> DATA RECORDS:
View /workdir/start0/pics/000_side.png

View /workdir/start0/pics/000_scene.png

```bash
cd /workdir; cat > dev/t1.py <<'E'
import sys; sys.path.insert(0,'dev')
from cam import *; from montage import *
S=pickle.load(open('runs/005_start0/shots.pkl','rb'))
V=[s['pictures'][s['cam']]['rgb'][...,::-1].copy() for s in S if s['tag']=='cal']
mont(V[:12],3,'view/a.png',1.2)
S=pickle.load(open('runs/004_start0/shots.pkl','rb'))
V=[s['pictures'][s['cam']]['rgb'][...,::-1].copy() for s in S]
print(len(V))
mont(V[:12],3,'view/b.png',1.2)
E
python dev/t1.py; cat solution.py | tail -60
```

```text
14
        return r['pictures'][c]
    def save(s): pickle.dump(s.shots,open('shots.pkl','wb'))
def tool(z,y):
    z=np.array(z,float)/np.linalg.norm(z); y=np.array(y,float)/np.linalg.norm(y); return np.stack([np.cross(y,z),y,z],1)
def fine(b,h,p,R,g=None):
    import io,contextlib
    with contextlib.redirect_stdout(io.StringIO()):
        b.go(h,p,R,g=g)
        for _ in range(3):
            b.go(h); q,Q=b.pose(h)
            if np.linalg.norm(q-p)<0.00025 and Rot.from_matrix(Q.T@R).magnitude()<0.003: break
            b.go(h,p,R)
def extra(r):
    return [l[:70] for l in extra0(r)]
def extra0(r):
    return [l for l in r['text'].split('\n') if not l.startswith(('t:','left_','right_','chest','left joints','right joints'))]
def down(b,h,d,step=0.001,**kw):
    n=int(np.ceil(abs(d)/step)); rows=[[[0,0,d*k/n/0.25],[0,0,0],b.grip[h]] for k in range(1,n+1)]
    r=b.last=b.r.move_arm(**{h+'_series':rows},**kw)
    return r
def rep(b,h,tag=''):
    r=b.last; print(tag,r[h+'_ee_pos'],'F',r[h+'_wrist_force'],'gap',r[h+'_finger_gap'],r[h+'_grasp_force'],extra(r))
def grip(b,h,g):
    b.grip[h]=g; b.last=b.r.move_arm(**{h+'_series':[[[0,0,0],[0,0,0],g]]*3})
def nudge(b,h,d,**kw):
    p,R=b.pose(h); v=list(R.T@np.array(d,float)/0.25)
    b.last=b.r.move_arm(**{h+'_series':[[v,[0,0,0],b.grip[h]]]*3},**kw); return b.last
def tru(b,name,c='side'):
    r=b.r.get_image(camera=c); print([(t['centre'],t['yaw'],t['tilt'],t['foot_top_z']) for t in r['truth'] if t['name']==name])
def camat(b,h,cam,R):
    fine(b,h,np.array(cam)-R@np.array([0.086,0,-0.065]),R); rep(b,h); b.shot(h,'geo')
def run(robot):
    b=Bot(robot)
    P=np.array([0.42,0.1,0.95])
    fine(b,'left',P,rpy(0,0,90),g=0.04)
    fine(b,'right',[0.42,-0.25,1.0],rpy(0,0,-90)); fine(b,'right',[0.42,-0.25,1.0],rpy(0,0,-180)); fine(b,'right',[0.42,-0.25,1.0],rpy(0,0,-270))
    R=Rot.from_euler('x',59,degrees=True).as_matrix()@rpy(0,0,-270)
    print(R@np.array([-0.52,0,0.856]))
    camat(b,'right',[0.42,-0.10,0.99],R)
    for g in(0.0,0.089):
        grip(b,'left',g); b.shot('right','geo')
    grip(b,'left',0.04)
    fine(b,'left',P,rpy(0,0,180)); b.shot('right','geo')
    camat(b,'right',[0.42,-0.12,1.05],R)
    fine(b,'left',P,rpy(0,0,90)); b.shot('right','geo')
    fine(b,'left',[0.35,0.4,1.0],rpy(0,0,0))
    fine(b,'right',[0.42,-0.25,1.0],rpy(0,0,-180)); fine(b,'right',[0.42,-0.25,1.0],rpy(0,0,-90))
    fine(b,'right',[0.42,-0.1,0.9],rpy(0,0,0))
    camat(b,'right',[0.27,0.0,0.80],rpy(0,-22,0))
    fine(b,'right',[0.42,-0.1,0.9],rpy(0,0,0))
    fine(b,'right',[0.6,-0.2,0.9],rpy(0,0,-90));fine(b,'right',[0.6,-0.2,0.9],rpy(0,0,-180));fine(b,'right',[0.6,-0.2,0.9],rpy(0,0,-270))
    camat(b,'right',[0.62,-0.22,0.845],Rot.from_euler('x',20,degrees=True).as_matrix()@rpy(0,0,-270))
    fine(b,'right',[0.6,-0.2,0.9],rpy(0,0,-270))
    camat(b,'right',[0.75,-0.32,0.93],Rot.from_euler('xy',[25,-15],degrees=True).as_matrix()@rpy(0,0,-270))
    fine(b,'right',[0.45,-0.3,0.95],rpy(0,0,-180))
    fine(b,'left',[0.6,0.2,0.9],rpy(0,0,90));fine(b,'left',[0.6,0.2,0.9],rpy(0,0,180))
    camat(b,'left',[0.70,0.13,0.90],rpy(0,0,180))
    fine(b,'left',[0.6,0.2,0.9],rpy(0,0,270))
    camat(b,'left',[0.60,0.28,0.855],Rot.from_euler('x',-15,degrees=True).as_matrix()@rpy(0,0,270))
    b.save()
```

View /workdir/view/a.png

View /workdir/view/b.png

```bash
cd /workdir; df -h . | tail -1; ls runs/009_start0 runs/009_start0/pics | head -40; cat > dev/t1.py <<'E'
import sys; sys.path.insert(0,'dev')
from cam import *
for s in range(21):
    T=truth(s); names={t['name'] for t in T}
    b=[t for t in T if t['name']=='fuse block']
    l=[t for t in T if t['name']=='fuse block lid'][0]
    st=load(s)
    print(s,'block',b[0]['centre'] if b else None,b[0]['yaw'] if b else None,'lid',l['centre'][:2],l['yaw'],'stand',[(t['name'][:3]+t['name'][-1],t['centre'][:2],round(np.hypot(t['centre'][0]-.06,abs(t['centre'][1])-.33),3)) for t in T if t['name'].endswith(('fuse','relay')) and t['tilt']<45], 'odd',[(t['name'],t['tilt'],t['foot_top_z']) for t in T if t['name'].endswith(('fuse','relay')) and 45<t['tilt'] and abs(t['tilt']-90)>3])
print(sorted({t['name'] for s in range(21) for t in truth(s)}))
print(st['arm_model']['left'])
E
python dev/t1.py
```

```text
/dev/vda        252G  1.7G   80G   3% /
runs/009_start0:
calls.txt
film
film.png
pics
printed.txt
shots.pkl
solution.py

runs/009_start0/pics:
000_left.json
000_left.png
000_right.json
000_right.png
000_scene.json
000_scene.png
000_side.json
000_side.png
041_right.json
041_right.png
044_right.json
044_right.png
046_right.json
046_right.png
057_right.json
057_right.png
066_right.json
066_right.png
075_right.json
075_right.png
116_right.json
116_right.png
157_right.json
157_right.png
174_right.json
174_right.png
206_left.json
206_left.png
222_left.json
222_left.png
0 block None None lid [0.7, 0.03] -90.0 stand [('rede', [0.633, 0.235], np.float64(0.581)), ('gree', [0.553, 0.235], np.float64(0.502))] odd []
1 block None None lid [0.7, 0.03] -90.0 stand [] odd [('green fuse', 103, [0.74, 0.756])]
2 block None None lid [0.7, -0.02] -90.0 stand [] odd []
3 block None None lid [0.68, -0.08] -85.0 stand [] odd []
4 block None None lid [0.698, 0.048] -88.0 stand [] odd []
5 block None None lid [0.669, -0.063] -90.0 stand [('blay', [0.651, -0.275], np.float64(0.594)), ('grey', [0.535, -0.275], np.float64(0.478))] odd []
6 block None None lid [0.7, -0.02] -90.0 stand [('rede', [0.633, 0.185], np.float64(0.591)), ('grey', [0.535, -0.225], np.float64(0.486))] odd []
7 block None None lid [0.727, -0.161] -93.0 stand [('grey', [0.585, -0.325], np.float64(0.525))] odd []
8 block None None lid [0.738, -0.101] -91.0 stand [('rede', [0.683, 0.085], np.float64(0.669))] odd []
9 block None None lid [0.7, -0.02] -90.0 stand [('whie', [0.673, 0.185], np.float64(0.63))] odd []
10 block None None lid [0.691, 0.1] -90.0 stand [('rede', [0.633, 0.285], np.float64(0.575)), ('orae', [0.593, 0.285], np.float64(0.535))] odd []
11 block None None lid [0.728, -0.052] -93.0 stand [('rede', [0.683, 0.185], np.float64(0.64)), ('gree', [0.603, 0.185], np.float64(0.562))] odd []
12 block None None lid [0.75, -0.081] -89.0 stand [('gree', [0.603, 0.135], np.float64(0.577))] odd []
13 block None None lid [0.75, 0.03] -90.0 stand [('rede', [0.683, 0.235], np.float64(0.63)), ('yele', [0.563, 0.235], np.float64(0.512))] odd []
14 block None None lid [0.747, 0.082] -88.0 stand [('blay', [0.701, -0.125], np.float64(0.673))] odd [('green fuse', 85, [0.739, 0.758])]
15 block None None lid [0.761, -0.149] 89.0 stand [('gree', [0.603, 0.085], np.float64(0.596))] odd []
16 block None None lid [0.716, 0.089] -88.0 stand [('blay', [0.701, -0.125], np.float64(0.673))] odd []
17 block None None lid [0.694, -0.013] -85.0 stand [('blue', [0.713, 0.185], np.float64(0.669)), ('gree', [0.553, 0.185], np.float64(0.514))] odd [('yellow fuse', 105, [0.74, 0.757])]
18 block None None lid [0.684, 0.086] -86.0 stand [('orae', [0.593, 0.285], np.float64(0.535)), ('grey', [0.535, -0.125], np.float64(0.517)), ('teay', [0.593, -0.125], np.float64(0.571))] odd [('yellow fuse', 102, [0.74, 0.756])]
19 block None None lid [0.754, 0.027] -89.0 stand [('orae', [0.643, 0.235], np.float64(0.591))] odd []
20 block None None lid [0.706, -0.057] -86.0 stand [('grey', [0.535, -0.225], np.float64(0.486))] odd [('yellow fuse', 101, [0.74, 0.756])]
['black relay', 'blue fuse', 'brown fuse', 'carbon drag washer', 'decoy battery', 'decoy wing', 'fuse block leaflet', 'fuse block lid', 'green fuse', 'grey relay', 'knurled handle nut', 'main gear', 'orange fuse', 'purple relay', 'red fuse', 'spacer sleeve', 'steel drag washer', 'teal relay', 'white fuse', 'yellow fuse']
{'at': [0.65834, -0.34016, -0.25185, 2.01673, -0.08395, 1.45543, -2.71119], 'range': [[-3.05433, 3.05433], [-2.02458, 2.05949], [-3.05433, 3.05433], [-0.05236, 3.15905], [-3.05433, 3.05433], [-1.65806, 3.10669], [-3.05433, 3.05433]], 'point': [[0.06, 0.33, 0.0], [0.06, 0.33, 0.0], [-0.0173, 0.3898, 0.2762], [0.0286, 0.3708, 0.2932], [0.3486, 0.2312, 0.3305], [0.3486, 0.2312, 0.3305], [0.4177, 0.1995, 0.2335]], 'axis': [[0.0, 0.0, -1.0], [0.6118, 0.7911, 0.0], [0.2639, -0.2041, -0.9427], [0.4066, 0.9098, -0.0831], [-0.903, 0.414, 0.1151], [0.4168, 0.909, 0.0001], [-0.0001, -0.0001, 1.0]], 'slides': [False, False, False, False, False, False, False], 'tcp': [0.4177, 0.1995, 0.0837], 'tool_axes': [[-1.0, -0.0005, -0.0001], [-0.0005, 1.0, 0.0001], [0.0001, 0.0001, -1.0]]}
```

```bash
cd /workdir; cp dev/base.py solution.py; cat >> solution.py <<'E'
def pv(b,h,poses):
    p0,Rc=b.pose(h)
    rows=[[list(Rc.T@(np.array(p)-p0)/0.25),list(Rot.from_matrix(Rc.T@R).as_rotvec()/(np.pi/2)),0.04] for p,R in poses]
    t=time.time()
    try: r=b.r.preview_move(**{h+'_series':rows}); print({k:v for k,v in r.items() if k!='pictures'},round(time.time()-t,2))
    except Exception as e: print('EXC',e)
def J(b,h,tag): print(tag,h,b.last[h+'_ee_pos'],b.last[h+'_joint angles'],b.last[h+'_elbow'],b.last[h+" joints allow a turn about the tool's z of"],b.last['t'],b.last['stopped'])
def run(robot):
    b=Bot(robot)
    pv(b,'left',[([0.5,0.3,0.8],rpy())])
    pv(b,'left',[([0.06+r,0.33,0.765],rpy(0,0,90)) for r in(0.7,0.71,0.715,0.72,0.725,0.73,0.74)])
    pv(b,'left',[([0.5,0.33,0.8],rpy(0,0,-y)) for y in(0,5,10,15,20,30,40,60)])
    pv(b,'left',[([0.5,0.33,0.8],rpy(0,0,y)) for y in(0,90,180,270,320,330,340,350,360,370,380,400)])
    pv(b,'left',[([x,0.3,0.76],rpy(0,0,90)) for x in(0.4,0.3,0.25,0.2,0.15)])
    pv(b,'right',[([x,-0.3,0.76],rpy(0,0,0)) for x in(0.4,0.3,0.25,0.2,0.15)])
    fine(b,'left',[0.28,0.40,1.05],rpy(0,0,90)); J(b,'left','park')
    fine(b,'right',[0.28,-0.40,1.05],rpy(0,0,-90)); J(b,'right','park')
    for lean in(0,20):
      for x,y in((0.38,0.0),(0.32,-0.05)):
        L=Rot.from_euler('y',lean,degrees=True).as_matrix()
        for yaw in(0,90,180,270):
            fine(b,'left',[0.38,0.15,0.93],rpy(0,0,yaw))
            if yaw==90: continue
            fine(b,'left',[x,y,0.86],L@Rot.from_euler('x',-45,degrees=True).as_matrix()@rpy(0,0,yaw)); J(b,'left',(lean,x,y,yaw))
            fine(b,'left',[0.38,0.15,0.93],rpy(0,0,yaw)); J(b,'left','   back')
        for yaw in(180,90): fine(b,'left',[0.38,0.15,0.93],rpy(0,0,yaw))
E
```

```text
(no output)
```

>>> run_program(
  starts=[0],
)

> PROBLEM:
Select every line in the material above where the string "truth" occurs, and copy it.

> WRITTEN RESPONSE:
    r=b.r.get_image(camera=c); print([(t['centre'],t['yaw'],t['tilt'],t['foot_top_z']) for t in r['truth'] if t['name']==name])
    T=truth(s); names={t['name'] for t in T}
print(sorted({t['name'] for s in range(21) for t in truth(s)}))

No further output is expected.